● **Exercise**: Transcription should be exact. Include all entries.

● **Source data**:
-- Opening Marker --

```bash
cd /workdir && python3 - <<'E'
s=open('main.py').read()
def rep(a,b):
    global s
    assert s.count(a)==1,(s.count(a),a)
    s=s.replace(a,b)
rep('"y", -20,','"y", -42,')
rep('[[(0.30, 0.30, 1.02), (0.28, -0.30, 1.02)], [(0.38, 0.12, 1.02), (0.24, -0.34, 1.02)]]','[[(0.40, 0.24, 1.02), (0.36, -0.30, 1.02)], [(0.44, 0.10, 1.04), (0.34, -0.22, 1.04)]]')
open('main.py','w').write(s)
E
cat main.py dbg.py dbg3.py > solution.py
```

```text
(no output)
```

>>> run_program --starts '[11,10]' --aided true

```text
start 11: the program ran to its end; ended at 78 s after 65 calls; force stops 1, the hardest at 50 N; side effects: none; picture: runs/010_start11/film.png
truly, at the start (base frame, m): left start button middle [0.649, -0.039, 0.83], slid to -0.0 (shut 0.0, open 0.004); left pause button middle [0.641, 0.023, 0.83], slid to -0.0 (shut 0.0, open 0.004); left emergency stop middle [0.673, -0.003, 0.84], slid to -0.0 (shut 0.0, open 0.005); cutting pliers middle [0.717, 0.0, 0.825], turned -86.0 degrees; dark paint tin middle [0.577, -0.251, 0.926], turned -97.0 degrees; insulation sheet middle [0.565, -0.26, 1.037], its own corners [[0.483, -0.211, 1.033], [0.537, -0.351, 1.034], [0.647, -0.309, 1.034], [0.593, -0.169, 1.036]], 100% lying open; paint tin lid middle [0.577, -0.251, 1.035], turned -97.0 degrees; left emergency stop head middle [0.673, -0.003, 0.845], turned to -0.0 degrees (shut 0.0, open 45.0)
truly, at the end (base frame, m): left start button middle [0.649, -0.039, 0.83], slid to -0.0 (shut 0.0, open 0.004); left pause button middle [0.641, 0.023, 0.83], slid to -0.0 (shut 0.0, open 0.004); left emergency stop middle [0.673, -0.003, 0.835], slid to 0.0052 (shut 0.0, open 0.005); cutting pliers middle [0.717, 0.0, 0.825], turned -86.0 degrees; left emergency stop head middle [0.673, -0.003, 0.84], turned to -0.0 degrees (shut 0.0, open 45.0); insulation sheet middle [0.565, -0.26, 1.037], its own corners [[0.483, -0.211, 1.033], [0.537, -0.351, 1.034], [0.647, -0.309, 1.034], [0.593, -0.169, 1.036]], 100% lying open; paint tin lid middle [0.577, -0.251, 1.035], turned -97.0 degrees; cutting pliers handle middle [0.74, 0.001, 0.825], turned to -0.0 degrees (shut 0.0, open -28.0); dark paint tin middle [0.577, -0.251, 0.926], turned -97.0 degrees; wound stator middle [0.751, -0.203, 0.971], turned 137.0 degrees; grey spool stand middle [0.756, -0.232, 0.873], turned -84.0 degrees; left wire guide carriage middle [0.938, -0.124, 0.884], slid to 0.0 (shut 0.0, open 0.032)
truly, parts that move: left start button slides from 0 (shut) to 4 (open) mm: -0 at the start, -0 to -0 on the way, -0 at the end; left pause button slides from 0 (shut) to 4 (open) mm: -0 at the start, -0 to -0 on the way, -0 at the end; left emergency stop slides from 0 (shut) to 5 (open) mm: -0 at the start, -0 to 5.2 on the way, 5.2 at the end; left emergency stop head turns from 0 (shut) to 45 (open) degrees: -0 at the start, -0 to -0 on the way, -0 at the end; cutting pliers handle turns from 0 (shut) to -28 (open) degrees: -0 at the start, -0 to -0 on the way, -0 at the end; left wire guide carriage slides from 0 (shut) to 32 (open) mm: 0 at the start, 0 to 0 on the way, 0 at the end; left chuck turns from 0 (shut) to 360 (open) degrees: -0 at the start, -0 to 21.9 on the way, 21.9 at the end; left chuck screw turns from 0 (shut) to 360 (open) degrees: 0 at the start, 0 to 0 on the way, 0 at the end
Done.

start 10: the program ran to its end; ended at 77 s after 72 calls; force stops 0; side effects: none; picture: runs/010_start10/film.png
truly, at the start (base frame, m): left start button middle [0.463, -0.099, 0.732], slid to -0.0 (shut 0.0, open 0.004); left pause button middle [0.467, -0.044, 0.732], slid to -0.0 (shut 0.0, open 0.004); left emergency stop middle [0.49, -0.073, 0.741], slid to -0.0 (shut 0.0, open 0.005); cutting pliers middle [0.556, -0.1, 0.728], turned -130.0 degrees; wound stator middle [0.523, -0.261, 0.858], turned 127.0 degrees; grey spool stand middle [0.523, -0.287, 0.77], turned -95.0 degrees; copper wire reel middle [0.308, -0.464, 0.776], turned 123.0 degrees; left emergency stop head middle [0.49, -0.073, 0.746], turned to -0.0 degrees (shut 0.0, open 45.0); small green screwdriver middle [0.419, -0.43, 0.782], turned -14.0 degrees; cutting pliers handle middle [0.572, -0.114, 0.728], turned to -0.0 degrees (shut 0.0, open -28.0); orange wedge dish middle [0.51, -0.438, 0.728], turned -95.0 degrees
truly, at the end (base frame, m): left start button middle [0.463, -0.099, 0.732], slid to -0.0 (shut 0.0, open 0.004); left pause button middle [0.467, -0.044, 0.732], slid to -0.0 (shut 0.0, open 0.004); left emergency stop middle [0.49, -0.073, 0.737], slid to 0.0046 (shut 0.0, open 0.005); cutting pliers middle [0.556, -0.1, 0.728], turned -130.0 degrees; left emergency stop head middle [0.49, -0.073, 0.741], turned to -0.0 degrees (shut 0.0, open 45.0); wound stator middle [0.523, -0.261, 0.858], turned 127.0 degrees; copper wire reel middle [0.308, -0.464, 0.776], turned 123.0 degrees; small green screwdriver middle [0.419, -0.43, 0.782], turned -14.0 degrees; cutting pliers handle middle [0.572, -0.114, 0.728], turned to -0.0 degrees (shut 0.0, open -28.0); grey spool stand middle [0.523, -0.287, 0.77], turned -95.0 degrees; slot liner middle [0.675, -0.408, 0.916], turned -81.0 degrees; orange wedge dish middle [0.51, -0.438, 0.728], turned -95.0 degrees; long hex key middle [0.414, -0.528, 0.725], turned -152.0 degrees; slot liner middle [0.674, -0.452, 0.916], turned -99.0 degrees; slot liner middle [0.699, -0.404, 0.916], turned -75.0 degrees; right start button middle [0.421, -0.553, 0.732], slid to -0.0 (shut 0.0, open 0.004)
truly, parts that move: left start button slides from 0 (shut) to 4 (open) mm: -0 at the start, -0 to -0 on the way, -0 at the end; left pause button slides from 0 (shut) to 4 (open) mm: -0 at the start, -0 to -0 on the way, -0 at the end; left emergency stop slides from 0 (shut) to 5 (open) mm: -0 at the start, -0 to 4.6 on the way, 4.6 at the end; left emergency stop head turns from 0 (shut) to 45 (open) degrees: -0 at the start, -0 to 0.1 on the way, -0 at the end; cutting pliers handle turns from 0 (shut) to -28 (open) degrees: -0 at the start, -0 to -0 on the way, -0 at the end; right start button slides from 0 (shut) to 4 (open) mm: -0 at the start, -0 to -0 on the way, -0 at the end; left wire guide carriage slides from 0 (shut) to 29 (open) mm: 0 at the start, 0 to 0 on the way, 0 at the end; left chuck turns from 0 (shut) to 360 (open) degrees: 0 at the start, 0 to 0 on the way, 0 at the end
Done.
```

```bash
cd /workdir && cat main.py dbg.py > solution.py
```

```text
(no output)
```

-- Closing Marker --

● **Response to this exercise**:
```bash
cd /workdir && python3 - <<'E'
s=open('main.py').read()
def rep(a,b):
    global s
    assert s.count(a)==1,(s.count(a),a)
    s=s.replace(a,b)
rep('"y", -20,','"y", -42,')
rep('[[(0.30, 0.30, 1.02), (0.28, -0.30, 1.02)], [(0.38, 0.12, 1.02), (0.24, -0.34, 1.02)]]','[[(0.40, 0.24, 1.02), (0.36, -0.30, 1.02)], [(0.44, 0.10, 1.04), (0.34, -0.22, 1.04)]]')
open('main.py','w').write(s)
E
cat main.py dbg.py dbg3.py > solution.py
```

```text
(no output)
```

>>> run_program --starts '[11,10]' --aided true

```text
start 11: the program ran to its end; ended at 78 s after 65 calls; force stops 1, the hardest at 50 N; side effects: none; picture: runs/010_start11/film.png
truly, at the start (base frame, m): left start button middle [0.649, -0.039, 0.83], slid to -0.0 (shut 0.0, open 0.004); left pause button middle [0.641, 0.023, 0.83], slid to -0.0 (shut 0.0, open 0.004); left emergency stop middle [0.673, -0.003, 0.84], slid to -0.0 (shut 0.0, open 0.005); cutting pliers middle [0.717, 0.0, 0.825], turned -86.0 degrees; dark paint tin middle [0.577, -0.251, 0.926], turned -97.0 degrees; insulation sheet middle [0.565, -0.26, 1.037], its own corners [[0.483, -0.211, 1.033], [0.537, -0.351, 1.034], [0.647, -0.309, 1.034], [0.593, -0.169, 1.036]], 100% lying open; paint tin lid middle [0.577, -0.251, 1.035], turned -97.0 degrees; left emergency stop head middle [0.673, -0.003, 0.845], turned to -0.0 degrees (shut 0.0, open 45.0)
truly, at the end (base frame, m): left start button middle [0.649, -0.039, 0.83], slid to -0.0 (shut 0.0, open 0.004); left pause button middle [0.641, 0.023, 0.83], slid to -0.0 (shut 0.0, open 0.004); left emergency stop middle [0.673, -0.003, 0.835], slid to 0.0052 (shut 0.0, open 0.005); cutting pliers middle [0.717, 0.0, 0.825], turned -86.0 degrees; left emergency stop head middle [0.673, -0.003, 0.84], turned to -0.0 degrees (shut 0.0, open 45.0); insulation sheet middle [0.565, -0.26, 1.037], its own corners [[0.483, -0.211, 1.033], [0.537, -0.351, 1.034], [0.647, -0.309, 1.034], [0.593, -0.169, 1.036]], 100% lying open; paint tin lid middle [0.577, -0.251, 1.035], turned -97.0 degrees; cutting pliers handle middle [0.74, 0.001, 0.825], turned to -0.0 degrees (shut 0.0, open -28.0); dark paint tin middle [0.577, -0.251, 0.926], turned -97.0 degrees; wound stator middle [0.751, -0.203, 0.971], turned 137.0 degrees; grey spool stand middle [0.756, -0.232, 0.873], turned -84.0 degrees; left wire guide carriage middle [0.938, -0.124, 0.884], slid to 0.0 (shut 0.0, open 0.032)
truly, parts that move: left start button slides from 0 (shut) to 4 (open) mm: -0 at the start, -0 to -0 on the way, -0 at the end; left pause button slides from 0 (shut) to 4 (open) mm: -0 at the start, -0 to -0 on the way, -0 at the end; left emergency stop slides from 0 (shut) to 5 (open) mm: -0 at the start, -0 to 5.2 on the way, 5.2 at the end; left emergency stop head turns from 0 (shut) to 45 (open) degrees: -0 at the start, -0 to -0 on the way, -0 at the end; cutting pliers handle turns from 0 (shut) to -28 (open) degrees: -0 at the start, -0 to -0 on the way, -0 at the end; left wire guide carriage slides from 0 (shut) to 32 (open) mm: 0 at the start, 0 to 0 on the way, 0 at the end; left chuck turns from 0 (shut) to 360 (open) degrees: -0 at the start, -0 to 21.9 on the way, 21.9 at the end; left chuck screw turns from 0 (shut) to 360 (open) degrees: 0 at the start, 0 to 0 on the way, 0 at the end
Done.

start 10: the program ran to its end; ended at 77 s after 72 calls; force stops 0; side effects: none; picture: runs/010_start10/film.png
truly, at the start (base frame, m): left start button middle [0.463, -0.099, 0.732], slid to -0.0 (shut 0.0, open 0.004); left pause button middle [0.467, -0.044, 0.732], slid to -0.0 (shut 0.0, open 0.004); left emergency stop middle [0.49, -0.073, 0.741], slid to -0.0 (shut 0.0, open 0.005); cutting pliers middle [0.556, -0.1, 0.728], turned -130.0 degrees; wound stator middle [0.523, -0.261, 0.858], turned 127.0 degrees; grey spool stand middle [0.523, -0.287, 0.77], turned -95.0 degrees; copper wire reel middle [0.308, -0.464, 0.776], turned 123.0 degrees; left emergency stop head middle [0.49, -0.073, 0.746], turned to -0.0 degrees (shut 0.0, open 45.0); small green screwdriver middle [0.419, -0.43, 0.782], turned -14.0 degrees; cutting pliers handle middle [0.572, -0.114, 0.728], turned to -0.0 degrees (shut 0.0, open -28.0); orange wedge dish middle [0.51, -0.438, 0.728], turned -95.0 degrees
truly, at the end (base frame, m): left start button middle [0.463, -0.099, 0.732], slid to -0.0 (shut 0.0, open 0.004); left pause button middle [0.467, -0.044, 0.732], slid to -0.0 (shut 0.0, open 0.004); left emergency stop middle [0.49, -0.073, 0.737], slid to 0.0046 (shut 0.0, open 0.005); cutting pliers middle [0.556, -0.1, 0.728], turned -130.0 degrees; left emergency stop head middle [0.49, -0.073, 0.741], turned to -0.0 degrees (shut 0.0, open 45.0); wound stator middle [0.523, -0.261, 0.858], turned 127.0 degrees; copper wire reel middle [0.308, -0.464, 0.776], turned 123.0 degrees; small green screwdriver middle [0.419, -0.43, 0.782], turned -14.0 degrees; cutting pliers handle middle [0.572, -0.114, 0.728], turned to -0.0 degrees (shut 0.0, open -28.0); grey spool stand middle [0.523, -0.287, 0.77], turned -95.0 degrees; slot liner middle [0.675, -0.408, 0.916], turned -81.0 degrees; orange wedge dish middle [0.51, -0.438, 0.728], turned -95.0 degrees; long hex key middle [0.414, -0.528, 0.725], turned -152.0 degrees; slot liner middle [0.674, -0.452, 0.916], turned -99.0 degrees; slot liner middle [0.699, -0.404, 0.916], turned -75.0 degrees; right start button middle [0.421, -0.553, 0.732], slid to -0.0 (shut 0.0, open 0.004)
truly, parts that move: left start button slides from 0 (shut) to 4 (open) mm: -0 at the start, -0 to -0 on the way, -0 at the end; left pause button slides from 0 (shut) to 4 (open) mm: -0 at the start, -0 to -0 on the way, -0 at the end; left emergency stop slides from 0 (shut) to 5 (open) mm: -0 at the start, -0 to 4.6 on the way, 4.6 at the end; left emergency stop head turns from 0 (shut) to 45 (open) degrees: -0 at the start, -0 to 0.1 on the way, -0 at the end; cutting pliers handle turns from 0 (shut) to -28 (open) degrees: -0 at the start, -0 to -0 on the way, -0 at the end; right start button slides from 0 (shut) to 4 (open) mm: -0 at the start, -0 to -0 on the way, -0 at the end; left wire guide carriage slides from 0 (shut) to 29 (open) mm: 0 at the start, 0 to 0 on the way, 0 at the end; left chuck turns from 0 (shut) to 360 (open) degrees: 0 at the start, 0 to 0 on the way, 0 at the end
Done.
```

```bash
cd /workdir && cat main.py dbg.py > solution.py
```

```text
(no output)
```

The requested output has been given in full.